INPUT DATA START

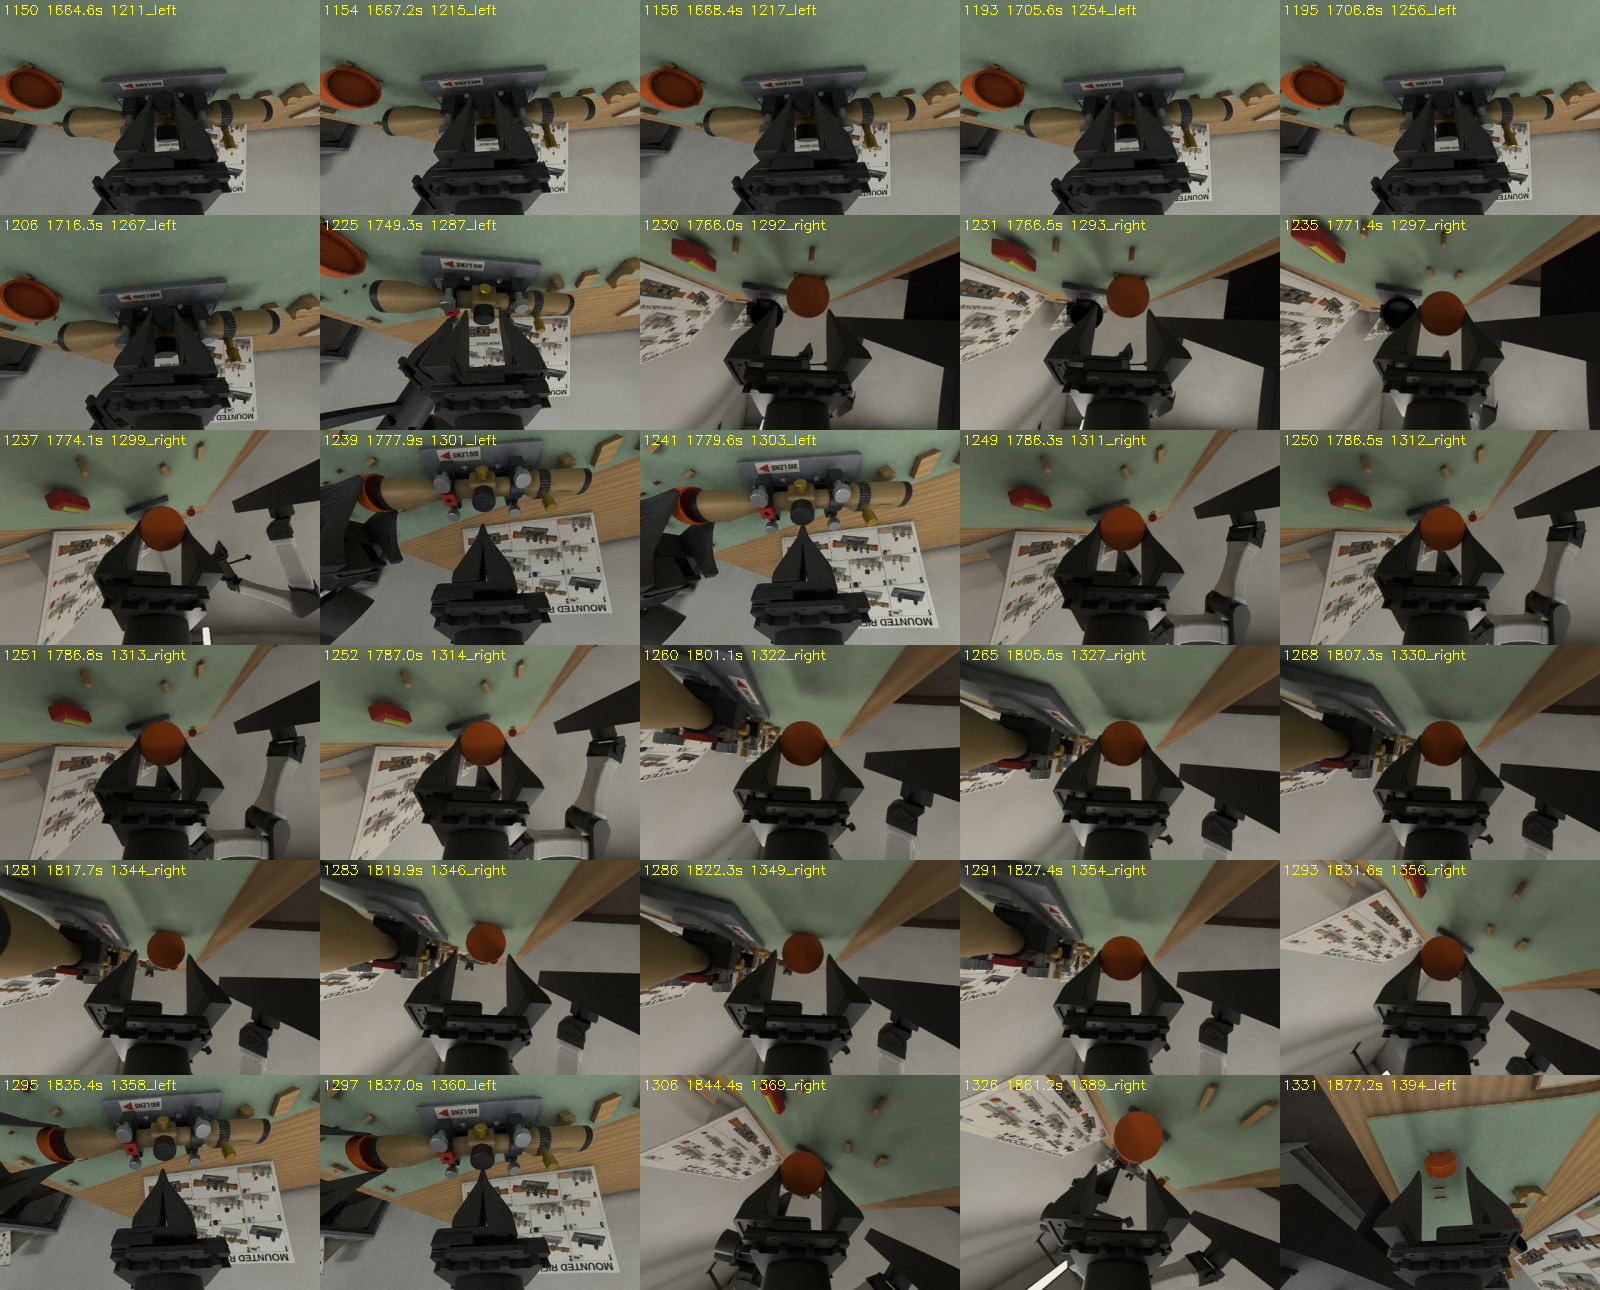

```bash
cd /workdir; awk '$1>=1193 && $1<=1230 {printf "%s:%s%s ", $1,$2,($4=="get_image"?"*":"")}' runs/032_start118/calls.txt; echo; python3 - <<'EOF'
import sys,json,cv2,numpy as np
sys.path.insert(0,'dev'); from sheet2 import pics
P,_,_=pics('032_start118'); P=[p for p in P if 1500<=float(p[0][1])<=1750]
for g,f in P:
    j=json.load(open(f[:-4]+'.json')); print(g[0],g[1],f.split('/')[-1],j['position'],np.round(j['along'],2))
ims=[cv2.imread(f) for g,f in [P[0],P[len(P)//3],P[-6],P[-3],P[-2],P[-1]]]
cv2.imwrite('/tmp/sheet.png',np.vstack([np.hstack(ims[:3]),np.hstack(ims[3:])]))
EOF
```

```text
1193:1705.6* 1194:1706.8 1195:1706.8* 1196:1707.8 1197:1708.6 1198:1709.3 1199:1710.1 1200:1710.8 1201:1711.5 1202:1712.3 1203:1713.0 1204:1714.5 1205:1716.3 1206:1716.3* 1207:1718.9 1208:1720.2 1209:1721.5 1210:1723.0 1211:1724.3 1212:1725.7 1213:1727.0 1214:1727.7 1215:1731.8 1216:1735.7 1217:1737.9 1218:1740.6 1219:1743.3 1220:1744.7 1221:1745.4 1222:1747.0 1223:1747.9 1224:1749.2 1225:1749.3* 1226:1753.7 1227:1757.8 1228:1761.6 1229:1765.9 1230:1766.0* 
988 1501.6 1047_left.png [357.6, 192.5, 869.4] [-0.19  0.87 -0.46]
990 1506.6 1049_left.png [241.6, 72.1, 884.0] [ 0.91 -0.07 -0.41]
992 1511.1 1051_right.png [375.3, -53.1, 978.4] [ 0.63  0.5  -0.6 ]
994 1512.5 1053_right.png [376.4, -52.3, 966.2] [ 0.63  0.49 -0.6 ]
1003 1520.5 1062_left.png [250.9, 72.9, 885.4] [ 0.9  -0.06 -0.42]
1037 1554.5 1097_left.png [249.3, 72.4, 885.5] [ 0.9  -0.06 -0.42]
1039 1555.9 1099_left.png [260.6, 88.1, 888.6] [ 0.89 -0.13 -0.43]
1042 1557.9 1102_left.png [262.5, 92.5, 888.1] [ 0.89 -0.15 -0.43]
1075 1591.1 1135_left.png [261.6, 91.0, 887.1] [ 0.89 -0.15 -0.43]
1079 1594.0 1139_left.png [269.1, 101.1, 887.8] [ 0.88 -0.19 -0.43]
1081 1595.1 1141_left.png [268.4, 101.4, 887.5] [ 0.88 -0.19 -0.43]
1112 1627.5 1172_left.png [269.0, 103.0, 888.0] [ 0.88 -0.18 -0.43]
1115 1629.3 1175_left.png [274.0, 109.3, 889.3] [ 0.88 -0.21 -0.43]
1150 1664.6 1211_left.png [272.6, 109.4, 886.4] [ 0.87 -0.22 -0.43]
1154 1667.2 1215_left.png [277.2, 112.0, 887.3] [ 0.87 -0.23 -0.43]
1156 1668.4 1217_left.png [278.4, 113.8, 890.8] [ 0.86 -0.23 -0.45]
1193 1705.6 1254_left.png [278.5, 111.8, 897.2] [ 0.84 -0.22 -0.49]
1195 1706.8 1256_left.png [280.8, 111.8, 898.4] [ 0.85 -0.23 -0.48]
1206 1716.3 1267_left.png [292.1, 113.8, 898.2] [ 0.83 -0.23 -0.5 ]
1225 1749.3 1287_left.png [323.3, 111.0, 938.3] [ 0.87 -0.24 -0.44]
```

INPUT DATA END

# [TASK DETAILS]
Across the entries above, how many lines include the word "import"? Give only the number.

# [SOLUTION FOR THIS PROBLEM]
2